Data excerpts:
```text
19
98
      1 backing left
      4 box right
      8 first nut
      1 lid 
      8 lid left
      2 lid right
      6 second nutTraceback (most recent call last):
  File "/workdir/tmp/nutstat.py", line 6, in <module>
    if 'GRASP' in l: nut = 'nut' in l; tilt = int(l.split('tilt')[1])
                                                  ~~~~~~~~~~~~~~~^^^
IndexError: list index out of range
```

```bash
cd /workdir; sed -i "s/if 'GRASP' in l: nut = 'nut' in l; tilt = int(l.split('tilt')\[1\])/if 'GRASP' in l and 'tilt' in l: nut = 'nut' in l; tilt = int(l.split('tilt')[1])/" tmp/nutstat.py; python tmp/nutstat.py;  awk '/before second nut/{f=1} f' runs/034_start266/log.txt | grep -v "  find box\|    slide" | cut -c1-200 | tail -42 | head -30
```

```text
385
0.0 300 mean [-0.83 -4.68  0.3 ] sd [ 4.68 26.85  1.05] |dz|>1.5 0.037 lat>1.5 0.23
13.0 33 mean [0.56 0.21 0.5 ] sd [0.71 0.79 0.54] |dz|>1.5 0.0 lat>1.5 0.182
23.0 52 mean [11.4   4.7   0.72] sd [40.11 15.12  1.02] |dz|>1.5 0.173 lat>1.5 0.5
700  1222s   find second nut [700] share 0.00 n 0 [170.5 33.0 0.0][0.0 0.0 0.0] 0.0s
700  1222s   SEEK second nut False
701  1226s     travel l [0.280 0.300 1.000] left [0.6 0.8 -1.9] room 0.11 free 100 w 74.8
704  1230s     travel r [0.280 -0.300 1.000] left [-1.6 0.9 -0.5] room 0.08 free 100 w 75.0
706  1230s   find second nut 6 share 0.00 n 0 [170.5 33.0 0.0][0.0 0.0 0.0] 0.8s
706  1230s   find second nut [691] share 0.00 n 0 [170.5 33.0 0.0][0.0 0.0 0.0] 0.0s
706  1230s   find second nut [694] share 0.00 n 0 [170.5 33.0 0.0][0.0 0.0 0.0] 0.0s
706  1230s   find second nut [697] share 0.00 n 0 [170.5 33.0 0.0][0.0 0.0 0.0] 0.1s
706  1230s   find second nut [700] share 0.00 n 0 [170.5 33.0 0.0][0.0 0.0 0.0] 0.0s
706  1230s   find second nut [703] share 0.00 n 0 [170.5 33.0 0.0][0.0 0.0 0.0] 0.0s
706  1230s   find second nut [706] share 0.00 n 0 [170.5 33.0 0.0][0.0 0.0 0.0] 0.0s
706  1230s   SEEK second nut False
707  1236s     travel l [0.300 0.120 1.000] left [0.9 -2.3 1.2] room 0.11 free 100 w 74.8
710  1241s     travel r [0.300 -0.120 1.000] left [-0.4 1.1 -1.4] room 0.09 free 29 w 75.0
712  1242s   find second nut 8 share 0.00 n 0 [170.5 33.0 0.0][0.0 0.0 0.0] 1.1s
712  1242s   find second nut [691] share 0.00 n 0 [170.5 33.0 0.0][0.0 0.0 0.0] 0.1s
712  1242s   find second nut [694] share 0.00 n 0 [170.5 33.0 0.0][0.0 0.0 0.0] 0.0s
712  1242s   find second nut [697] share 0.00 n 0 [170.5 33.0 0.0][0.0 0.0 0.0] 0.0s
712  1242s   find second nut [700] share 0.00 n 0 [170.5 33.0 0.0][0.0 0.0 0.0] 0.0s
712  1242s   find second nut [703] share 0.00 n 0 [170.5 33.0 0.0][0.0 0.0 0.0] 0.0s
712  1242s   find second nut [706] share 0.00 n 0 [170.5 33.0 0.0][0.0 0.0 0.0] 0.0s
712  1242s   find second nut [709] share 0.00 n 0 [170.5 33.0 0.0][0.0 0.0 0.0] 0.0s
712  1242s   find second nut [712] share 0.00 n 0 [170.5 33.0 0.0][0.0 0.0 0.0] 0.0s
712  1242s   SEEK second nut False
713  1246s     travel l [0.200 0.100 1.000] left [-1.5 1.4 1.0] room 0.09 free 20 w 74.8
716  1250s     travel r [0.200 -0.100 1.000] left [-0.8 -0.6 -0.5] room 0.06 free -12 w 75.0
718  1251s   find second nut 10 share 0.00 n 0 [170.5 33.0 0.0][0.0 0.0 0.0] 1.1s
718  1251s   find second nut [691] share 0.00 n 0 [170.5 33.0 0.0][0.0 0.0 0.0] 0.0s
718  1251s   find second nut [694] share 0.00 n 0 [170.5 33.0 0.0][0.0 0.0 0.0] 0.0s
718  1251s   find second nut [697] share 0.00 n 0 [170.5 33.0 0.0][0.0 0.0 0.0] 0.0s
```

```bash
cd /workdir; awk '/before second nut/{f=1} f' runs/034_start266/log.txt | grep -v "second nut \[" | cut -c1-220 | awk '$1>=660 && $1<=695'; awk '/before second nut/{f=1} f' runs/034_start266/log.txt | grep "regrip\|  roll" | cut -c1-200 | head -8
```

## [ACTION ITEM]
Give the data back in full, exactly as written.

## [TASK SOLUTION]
```text
19
98
      1 backing left
      4 box right
      8 first nut
      1 lid 
      8 lid left
      2 lid right
      6 second nutTraceback (most recent call last):
  File "/workdir/tmp/nutstat.py", line 6, in <module>
    if 'GRASP' in l: nut = 'nut' in l; tilt = int(l.split('tilt')[1])
                                                  ~~~~~~~~~~~~~~~^^^
IndexError: list index out of range
```

```bash
cd /workdir; sed -i "s/if 'GRASP' in l: nut = 'nut' in l; tilt = int(l.split('tilt')\[1\])/if 'GRASP' in l and 'tilt' in l: nut = 'nut' in l; tilt = int(l.split('tilt')[1])/" tmp/nutstat.py; python tmp/nutstat.py;  awk '/before second nut/{f=1} f' runs/034_start266/log.txt | grep -v "  find box\|    slide" | cut -c1-200 | tail -42 | head -30
```

```text
385
0.0 300 mean [-0.83 -4.68  0.3 ] sd [ 4.68 26.85  1.05] |dz|>1.5 0.037 lat>1.5 0.23
13.0 33 mean [0.56 0.21 0.5 ] sd [0.71 0.79 0.54] |dz|>1.5 0.0 lat>1.5 0.182
23.0 52 mean [11.4   4.7   0.72] sd [40.11 15.12  1.02] |dz|>1.5 0.173 lat>1.5 0.5
700  1222s   find second nut [700] share 0.00 n 0 [170.5 33.0 0.0][0.0 0.0 0.0] 0.0s
700  1222s   SEEK second nut False
701  1226s     travel l [0.280 0.300 1.000] left [0.6 0.8 -1.9] room 0.11 free 100 w 74.8
704  1230s     travel r [0.280 -0.300 1.000] left [-1.6 0.9 -0.5] room 0.08 free 100 w 75.0
706  1230s   find second nut 6 share 0.00 n 0 [170.5 33.0 0.0][0.0 0.0 0.0] 0.8s
706  1230s   find second nut [691] share 0.00 n 0 [170.5 33.0 0.0][0.0 0.0 0.0] 0.0s
706  1230s   find second nut [694] share 0.00 n 0 [170.5 33.0 0.0][0.0 0.0 0.0] 0.0s
706  1230s   find second nut [697] share 0.00 n 0 [170.5 33.0 0.0][0.0 0.0 0.0] 0.1s
706  1230s   find second nut [700] share 0.00 n 0 [170.5 33.0 0.0][0.0 0.0 0.0] 0.0s
706  1230s   find second nut [703] share 0.00 n 0 [170.5 33.0 0.0][0.0 0.0 0.0] 0.0s
706  1230s   find second nut [706] share 0.00 n 0 [170.5 33.0 0.0][0.0 0.0 0.0] 0.0s
706  1230s   SEEK second nut False
707  1236s     travel l [0.300 0.120 1.000] left [0.9 -2.3 1.2] room 0.11 free 100 w 74.8
710  1241s     travel r [0.300 -0.120 1.000] left [-0.4 1.1 -1.4] room 0.09 free 29 w 75.0
712  1242s   find second nut 8 share 0.00 n 0 [170.5 33.0 0.0][0.0 0.0 0.0] 1.1s
712  1242s   find second nut [691] share 0.00 n 0 [170.5 33.0 0.0][0.0 0.0 0.0] 0.1s
712  1242s   find second nut [694] share 0.00 n 0 [170.5 33.0 0.0][0.0 0.0 0.0] 0.0s
712  1242s   find second nut [697] share 0.00 n 0 [170.5 33.0 0.0][0.0 0.0 0.0] 0.0s
712  1242s   find second nut [700] share 0.00 n 0 [170.5 33.0 0.0][0.0 0.0 0.0] 0.0s
712  1242s   find second nut [703] share 0.00 n 0 [170.5 33.0 0.0][0.0 0.0 0.0] 0.0s
712  1242s   find second nut [706] share 0.00 n 0 [170.5 33.0 0.0][0.0 0.0 0.0] 0.0s
712  1242s   find second nut [709] share 0.00 n 0 [170.5 33.0 0.0][0.0 0.0 0.0] 0.0s
712  1242s   find second nut [712] share 0.00 n 0 [170.5 33.0 0.0][0.0 0.0 0.0] 0.0s
712  1242s   SEEK second nut False
713  1246s     travel l [0.200 0.100 1.000] left [-1.5 1.4 1.0] room 0.09 free 20 w 74.8
716  1250s     travel r [0.200 -0.100 1.000] left [-0.8 -0.6 -0.5] room 0.06 free -12 w 75.0
718  1251s   find second nut 10 share 0.00 n 0 [170.5 33.0 0.0][0.0 0.0 0.0] 1.1s
718  1251s   find second nut [691] share 0.00 n 0 [170.5 33.0 0.0][0.0 0.0 0.0] 0.0s
718  1251s   find second nut [694] share 0.00 n 0 [170.5 33.0 0.0][0.0 0.0 0.0] 0.0s
718  1251s   find second nut [697] share 0.00 n 0 [170.5 33.0 0.0][0.0 0.0 0.0] 0.0s
```

```bash
cd /workdir; awk '/before second nut/{f=1} f' runs/034_start266/log.txt | grep -v "second nut \[" | cut -c1-220 | awk '$1>=660 && $1<=695'; awk '/before second nut/{f=1} f' runs/034_start266/log.txt | grep "regrip\|  roll" | cut -c1-200 | head -8
```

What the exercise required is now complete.